Take $f(x)=\sum_{k=1}^nkx^{k-1}.$ Then we can find $h(x),a,b$ such that $$f(x)=h(x)g(x)+ax+b.$$ We can get a linear system $$\begin{cases}f(\frac12)=\frac12a+b,\\f(\frac13)=\frac13a+b.\end{cases}$$ By Hamilton-Cayley theorem, $$\lim_{n\to\infty} f(A)=\lim_{n\to\infty}aA+bI= \frac{21}{2}A-\frac{5}{4}I.$$

Answer 3

$$\frac{1}{1-x}-1=\sum_{k=1}^\infty x^k$$For $|x|<1$. Differentiating, we know: $$(1-x)^{-2}=\sum_{k=1}^\infty kx^{k-1}$$

Differently put, we know the following formal power series equality: $$\sum_{k=1}^\infty kx^{k-1}(1-x)^2=1$$

This extends to matrices (see the answers to this question) in the sense that: $$\lim_{n\to\infty}\sum_{k=1}^nk A^{k-1}\cdot(1-A)^2=1$$Whenever the series converges.

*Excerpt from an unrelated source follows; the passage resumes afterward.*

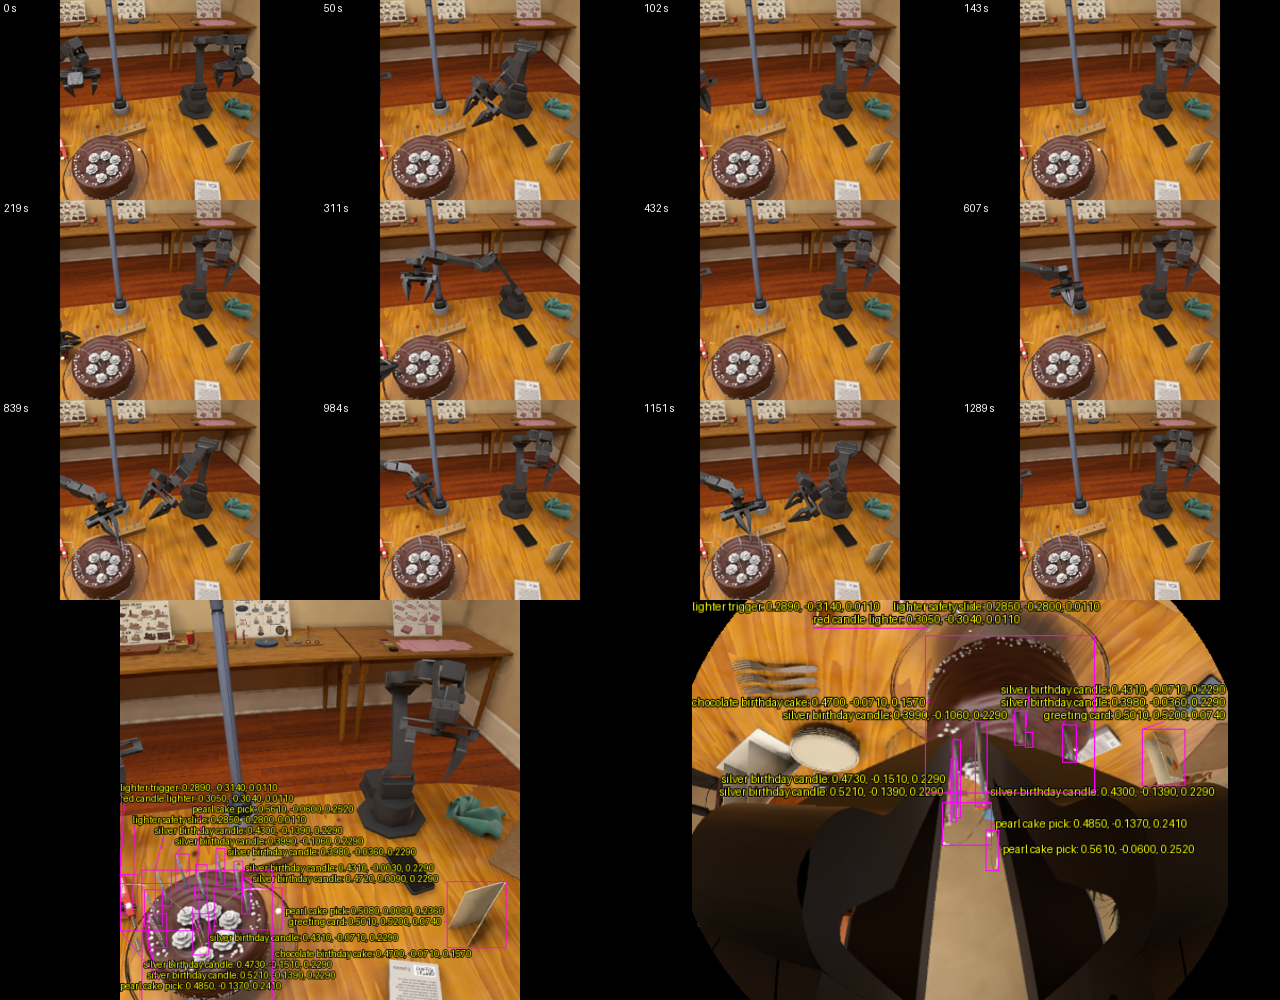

Since the eigenvalues are $1/2,1/3$ and are bounded $<1$, we know convergence holds. So we know $B$ is both a left and right inverse to $(1-A)^2$, hence it is sensible to write: $B=(1-A)^{-2}$.

This is similar to a Von Neumann series, where we use $\|A\|<1$ to prove $(1-A)$ is invertible.